Personne ne le lui demandait, le journalisme politique était discret voire absent ce jour-là, comme abattu, il n’avait pas d’autre souci que de savoir si François Hollande survivrait au Hollande bashing. C’est apparemment le cas, mais on aimerait que la presse fasse aussi son métier et que le jeu des questions et réponses soit mieux pris en considération dans l’enceinte élyséenne.

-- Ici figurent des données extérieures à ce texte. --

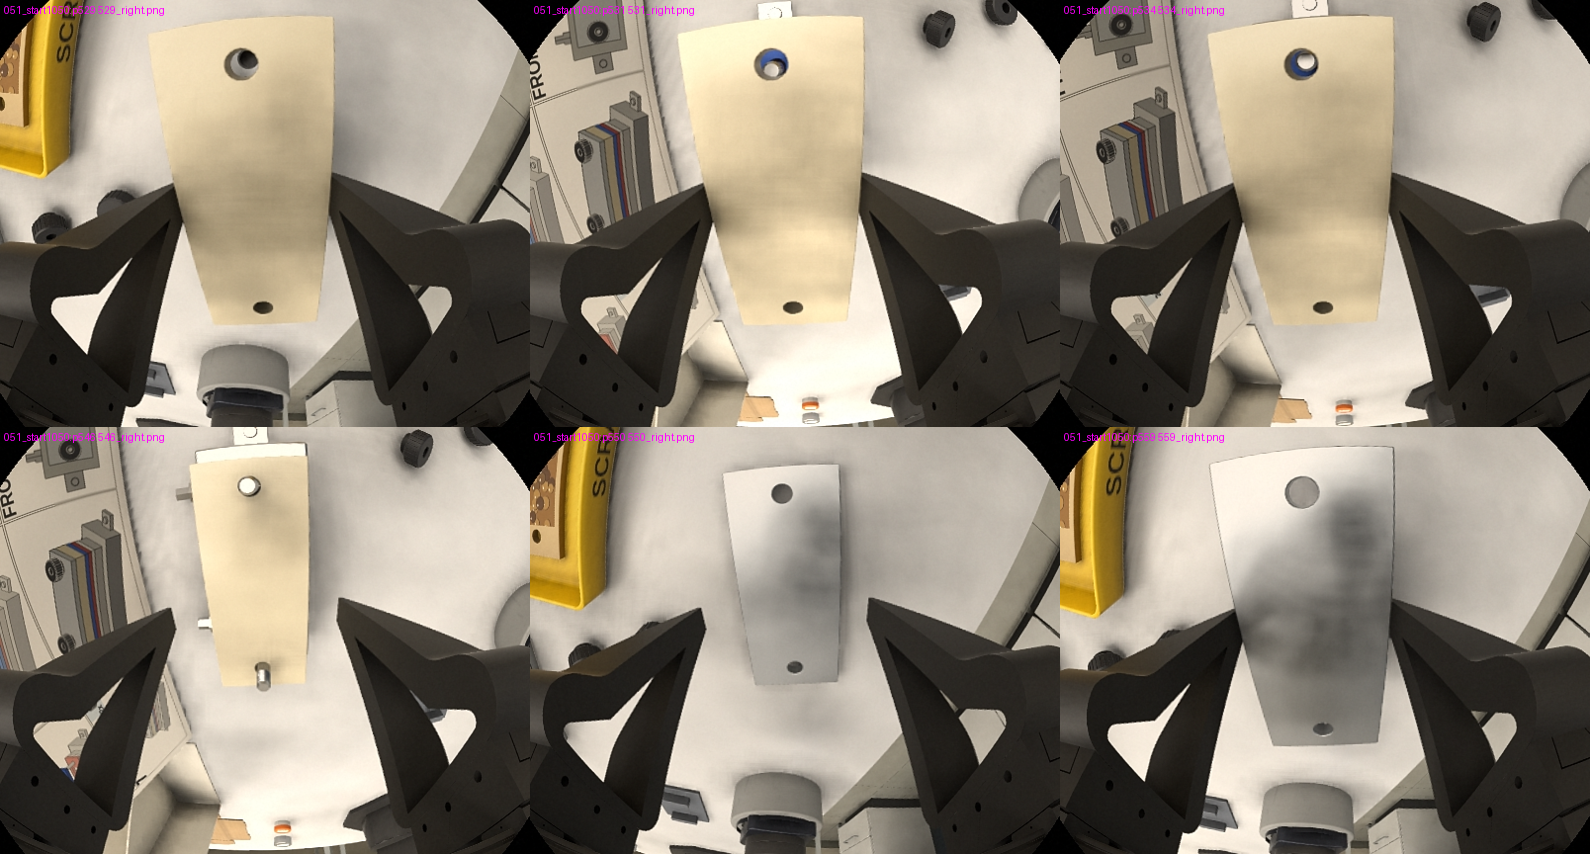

Le capharnaüm de questions inexistantes a permis à Hollande de recycler les mots et les thèmes de son intervention, ce fut une réussite de ce point de vue. Il nous manque cependant de la part du président un semblant de compréhension historique de la crise, en faisant écho par exemple au dernier livre de Laurent Davezies dont le titre est bien inquiétant, la Crise qui vient2. Encore faut-il reconnaître à Hollande et Ayrault le courage de prendre à revers bien des réflexes et dogmes de gauche. Mais pourquoi le faire ? La politique n’est pas seulement une capacité d’adaptation à la réalité, c’est aussi une affaire morale et intellectuelle. Si le tournant de 1983 n’a pas trouvé ses mots et son langage, s’il s’est rabattu sur la démocratie d’opinion, le tournant de 2012, qui mise sur un compromis social indissociable du pacte de compétitivité, n’est peut-être pas dans une situation analogue.

  • 1.

    L’argumentation est fragile sur ce point qui suscite foule de résistances : au scénario d’une fusion de la région et des départements, la ministre Marylise Lebranchu répond que la disparition des départements serait une erreur puisque cela reviendrait à transférer leurs dettes ailleurs. La solution reposerait dans une reconfiguration des compétences en fonction des territoires et des régions (France Inter, le 15 novembre 2012).

  • 2.

    Laurent Davezies, la Crise qui vient, Paris, Le Seuil, 2012.

Olivier Mongin

Directeur de la revue Esprit de 1989 à 2012. Marqué par des penseurs comme Michel de Certeau, qui le pousse à se confronter au structuralisme et l'initie aux problématiques de la ville et aux pratiques urbaines, Claude Lefort et Cornelius Castoriadis, les animateurs du mouvement Socialisme ou Barbarie, qui lui donnent les outils à la fois politiques et philosophiques de la lutte anti-totalitaire,…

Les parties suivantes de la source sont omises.